Meet the Farm Hands team …..
walter conlon, founder and president
Walter Conlon, our president, retired from his long time practice of law in Muscatine, Iowa, in 2012. He graduated from Loras College, Dubuque, Iowa, in 1969, and from the University of Iowa Law School in 1975. He served in the Iowa legislature from 1977-1982.
In his spare time, Walter loves to visit relatives and friends in Ukraine and around the world and to play his French horn in the local symphony orchestra and community band. He helped to set up a Sister City relationship between his home town and Drohobych in Ukraine, and is involved in delegation exchanges between these cities to further economic progress.

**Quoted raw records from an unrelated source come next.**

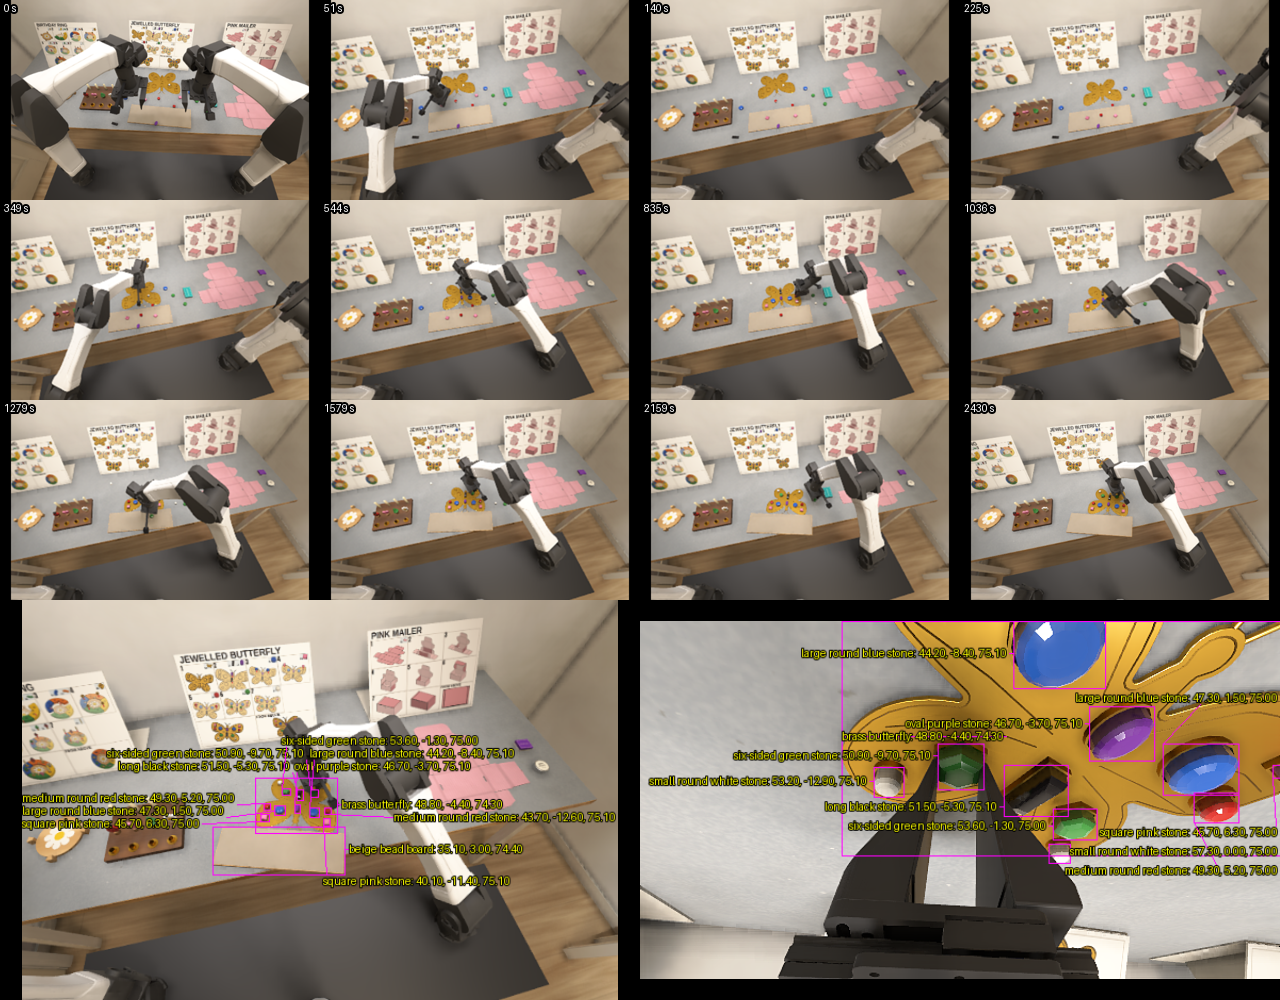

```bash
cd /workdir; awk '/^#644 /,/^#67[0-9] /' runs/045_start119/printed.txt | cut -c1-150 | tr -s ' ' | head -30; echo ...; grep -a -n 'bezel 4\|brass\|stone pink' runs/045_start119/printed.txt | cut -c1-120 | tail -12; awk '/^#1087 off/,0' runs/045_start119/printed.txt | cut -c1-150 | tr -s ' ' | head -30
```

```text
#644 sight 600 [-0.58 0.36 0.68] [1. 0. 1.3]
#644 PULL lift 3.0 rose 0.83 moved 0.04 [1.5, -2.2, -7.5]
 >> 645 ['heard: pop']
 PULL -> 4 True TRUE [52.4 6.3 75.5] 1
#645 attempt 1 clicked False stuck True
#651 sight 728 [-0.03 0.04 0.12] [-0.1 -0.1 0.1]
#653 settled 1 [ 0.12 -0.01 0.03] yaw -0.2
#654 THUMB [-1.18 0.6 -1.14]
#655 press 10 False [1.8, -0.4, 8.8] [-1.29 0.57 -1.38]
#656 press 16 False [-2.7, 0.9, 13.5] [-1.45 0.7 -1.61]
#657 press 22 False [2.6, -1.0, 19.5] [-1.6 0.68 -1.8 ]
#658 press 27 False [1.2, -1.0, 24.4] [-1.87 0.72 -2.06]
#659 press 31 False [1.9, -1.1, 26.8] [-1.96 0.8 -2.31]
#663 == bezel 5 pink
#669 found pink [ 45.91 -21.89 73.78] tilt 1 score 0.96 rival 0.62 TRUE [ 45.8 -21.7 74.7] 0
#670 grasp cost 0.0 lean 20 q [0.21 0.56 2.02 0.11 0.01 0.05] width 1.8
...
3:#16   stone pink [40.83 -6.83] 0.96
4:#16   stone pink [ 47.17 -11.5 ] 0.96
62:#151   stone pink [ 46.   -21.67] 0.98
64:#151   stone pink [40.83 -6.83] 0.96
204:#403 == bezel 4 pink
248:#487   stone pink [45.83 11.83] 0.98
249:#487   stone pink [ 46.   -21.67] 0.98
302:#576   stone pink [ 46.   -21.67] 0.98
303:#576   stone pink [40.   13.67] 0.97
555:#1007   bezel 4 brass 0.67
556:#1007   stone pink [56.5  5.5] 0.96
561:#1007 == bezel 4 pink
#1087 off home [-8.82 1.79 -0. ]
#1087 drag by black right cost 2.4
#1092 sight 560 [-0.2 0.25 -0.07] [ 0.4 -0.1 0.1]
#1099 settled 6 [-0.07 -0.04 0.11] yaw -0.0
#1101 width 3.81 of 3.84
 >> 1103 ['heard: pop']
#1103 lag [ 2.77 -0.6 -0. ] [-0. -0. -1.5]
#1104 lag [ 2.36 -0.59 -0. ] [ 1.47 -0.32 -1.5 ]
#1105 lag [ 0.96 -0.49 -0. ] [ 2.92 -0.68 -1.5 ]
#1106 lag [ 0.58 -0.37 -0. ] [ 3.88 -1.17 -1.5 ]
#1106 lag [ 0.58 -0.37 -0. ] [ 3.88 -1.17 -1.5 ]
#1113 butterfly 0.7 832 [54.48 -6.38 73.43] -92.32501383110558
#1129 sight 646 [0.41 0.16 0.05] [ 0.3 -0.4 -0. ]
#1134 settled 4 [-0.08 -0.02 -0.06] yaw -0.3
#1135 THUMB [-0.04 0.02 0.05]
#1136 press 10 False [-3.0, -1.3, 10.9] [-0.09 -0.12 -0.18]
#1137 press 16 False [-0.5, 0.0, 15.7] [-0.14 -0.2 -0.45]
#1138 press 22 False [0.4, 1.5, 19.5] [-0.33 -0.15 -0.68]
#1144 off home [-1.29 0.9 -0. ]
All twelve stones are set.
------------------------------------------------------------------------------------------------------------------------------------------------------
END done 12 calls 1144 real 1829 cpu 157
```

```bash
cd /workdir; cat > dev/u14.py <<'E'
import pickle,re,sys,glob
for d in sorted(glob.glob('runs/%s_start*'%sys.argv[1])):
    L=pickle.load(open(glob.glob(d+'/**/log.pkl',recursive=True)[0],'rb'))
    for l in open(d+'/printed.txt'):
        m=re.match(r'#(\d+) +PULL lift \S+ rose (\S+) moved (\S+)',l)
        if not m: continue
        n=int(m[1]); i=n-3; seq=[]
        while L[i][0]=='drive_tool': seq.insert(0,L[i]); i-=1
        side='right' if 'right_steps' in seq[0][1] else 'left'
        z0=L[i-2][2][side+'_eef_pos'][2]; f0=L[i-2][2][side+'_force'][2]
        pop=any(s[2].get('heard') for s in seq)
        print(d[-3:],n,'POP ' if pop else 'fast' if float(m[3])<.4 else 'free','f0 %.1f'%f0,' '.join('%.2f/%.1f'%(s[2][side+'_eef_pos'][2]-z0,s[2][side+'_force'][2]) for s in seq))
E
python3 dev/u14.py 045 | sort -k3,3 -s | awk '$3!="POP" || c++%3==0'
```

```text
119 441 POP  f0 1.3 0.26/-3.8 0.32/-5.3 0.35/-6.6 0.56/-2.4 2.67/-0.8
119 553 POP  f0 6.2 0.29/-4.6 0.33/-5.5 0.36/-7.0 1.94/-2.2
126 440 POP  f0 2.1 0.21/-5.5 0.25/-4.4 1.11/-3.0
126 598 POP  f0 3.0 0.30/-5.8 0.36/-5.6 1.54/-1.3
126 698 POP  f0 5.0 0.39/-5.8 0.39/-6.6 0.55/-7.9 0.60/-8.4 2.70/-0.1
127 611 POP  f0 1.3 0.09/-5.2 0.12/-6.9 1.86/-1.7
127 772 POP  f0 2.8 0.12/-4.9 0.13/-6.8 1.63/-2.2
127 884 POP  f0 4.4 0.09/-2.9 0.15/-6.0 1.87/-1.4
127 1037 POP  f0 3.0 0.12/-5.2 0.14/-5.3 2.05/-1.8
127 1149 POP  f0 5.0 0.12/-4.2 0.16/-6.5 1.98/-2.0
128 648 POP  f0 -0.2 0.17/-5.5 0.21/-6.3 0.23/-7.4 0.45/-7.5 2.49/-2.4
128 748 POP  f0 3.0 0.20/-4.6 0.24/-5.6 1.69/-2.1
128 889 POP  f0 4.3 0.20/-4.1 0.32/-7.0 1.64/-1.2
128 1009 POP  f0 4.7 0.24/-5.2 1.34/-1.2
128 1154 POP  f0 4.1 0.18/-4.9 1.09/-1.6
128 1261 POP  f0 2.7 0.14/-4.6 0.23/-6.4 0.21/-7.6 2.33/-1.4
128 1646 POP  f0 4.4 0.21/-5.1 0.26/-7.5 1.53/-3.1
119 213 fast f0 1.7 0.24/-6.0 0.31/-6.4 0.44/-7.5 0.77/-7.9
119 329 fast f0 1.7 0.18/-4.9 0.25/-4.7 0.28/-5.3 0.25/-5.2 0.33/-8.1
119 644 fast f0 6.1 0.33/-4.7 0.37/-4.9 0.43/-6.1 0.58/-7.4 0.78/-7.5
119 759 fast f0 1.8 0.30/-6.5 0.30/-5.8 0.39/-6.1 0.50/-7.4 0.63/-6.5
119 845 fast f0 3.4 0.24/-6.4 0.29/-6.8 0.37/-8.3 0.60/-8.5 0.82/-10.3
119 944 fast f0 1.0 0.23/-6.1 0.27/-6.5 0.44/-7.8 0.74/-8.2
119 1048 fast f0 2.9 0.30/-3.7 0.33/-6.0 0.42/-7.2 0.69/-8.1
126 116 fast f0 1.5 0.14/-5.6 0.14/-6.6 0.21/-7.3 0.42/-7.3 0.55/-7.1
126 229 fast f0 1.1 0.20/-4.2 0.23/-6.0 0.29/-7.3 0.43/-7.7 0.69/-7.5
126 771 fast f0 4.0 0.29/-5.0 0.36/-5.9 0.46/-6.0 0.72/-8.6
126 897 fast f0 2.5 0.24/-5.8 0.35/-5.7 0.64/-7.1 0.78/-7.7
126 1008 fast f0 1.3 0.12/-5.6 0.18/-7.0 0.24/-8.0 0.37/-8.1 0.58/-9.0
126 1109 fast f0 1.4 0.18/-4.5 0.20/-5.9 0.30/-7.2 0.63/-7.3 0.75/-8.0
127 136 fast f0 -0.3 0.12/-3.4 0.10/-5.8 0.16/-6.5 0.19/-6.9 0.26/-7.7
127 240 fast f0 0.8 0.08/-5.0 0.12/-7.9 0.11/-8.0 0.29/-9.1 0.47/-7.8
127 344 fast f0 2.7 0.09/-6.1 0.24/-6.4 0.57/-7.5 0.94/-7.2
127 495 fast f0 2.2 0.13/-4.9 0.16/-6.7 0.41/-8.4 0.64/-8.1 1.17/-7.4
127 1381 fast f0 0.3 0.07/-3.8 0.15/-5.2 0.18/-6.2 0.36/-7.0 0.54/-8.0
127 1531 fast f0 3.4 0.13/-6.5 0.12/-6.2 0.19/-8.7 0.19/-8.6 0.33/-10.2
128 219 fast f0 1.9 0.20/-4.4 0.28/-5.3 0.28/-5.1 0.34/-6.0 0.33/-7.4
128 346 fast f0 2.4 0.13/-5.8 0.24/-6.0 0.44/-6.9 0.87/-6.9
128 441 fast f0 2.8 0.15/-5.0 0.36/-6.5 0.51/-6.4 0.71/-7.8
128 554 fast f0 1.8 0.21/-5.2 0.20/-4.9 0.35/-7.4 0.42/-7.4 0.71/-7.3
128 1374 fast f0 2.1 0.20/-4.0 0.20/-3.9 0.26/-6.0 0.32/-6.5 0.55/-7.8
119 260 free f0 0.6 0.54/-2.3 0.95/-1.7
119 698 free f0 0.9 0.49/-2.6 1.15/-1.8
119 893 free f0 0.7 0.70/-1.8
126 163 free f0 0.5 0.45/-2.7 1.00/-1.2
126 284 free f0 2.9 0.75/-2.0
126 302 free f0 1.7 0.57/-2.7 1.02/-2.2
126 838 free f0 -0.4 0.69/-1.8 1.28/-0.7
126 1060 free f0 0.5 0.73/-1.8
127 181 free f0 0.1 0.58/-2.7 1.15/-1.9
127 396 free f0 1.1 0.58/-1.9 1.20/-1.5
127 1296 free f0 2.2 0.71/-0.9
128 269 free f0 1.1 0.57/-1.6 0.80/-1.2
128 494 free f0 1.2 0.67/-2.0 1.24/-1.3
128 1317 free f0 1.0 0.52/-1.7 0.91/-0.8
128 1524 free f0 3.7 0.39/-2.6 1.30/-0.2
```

Walter’s passion is to work with people of all walks of life, so that they may develop their talents and enterprises while fulfilling their goals and objectives. This has spread to the agriculture industry, where he sources willing and energetic Ukrainian individuals to work seasonally in the U.S.A. These workers gain from the experience and money working in a foreign country, while helping farmers to obtain the necessary manual work they need to make their businesses successful. Let Walter and his team show you how we can support your business!
OLENA BILETSKA, UKRAINIAN RECRUITING
Olena works as an English teacher in Lviv, Ukraine. She met Walter Conlon, the founder of Farm Hands, in 2003 during a visit to the USA on a professor exchange between Drohobych Teacher Training University and Eastern Iowa Community Colleges. Since then they met a few times in Ukraine and during one of his visits Walter suggested starting Farm Hands as a project to help cooperation between American farmers and Ukrainian agricultural workers.
The USA and Ukraine have a lot in common, and one of these similarities lies in the countries’ interest in agriculture. Since America’s earliest days, farming has held a major place in the country’s economy. Agriculture has always been one of Ukraine’s main fields of economy too, due to the country’s geographical position, climate, and the high density of population in rural areas. Ukrainians have always been a nation emotionally attached to the soil and even urban dwellers tend to spend their free time growing vegetable and fruit gardens in their dachas (suburban summer cottages) or just planting flowers in balcony gardens or flower-beds. No wonder one can find a Ukrainian teacher, doctor, engineer or office clerk planting, weeding, sowing or gathering the crops as part of spring, summer or fall weekend routine.
When Walter asked Olena to recruit Ukrainian workers for seasonal jobs on American farms, she decided to give it a try. Since 2017, 7 Ukrainian workers have successfully participated in the program and are currently working on farms in the USA. We hope cooperation between the 2 countries will be fruitful in the future, too.
Family members also help in the business, through connecting with farmers who may be looking for help, and assisting in all administration, logistical and customer support functions.